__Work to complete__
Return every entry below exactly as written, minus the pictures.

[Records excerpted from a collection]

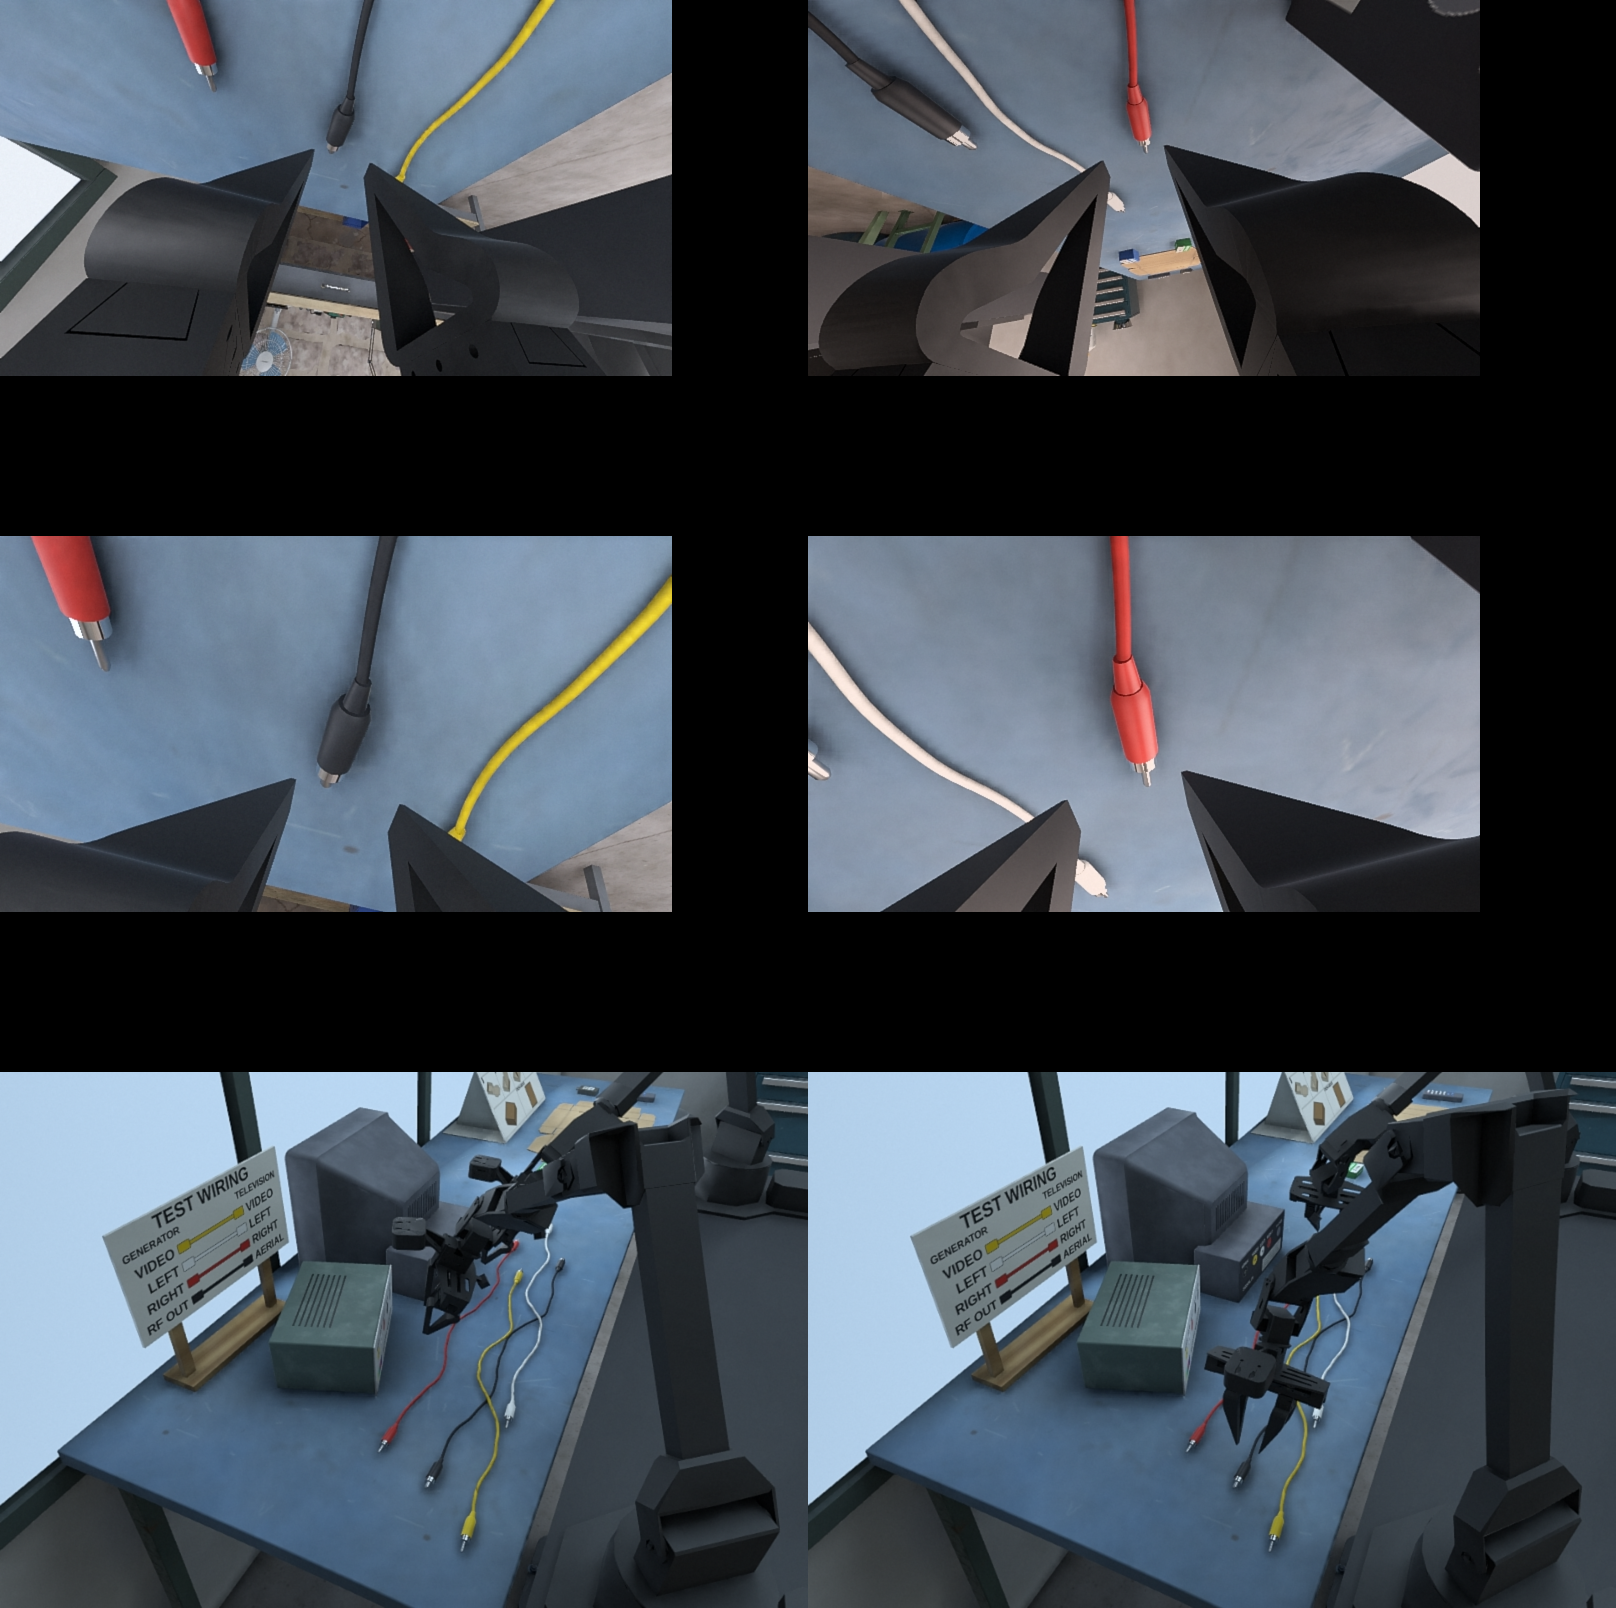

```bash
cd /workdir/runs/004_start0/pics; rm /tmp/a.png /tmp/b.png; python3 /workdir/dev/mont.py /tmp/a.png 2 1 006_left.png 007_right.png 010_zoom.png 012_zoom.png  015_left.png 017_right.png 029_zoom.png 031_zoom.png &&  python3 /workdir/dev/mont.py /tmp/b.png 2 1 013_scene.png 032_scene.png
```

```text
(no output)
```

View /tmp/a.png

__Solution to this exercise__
```bash
cd /workdir/runs/004_start0/pics; rm /tmp/a.png /tmp/b.png; python3 /workdir/dev/mont.py /tmp/a.png 2 1 006_left.png 007_right.png 010_zoom.png 012_zoom.png  015_left.png 017_right.png 029_zoom.png 031_zoom.png &&  python3 /workdir/dev/mont.py /tmp/b.png 2 1 013_scene.png 032_scene.png
```

```text
(no output)
```

View /tmp/a.png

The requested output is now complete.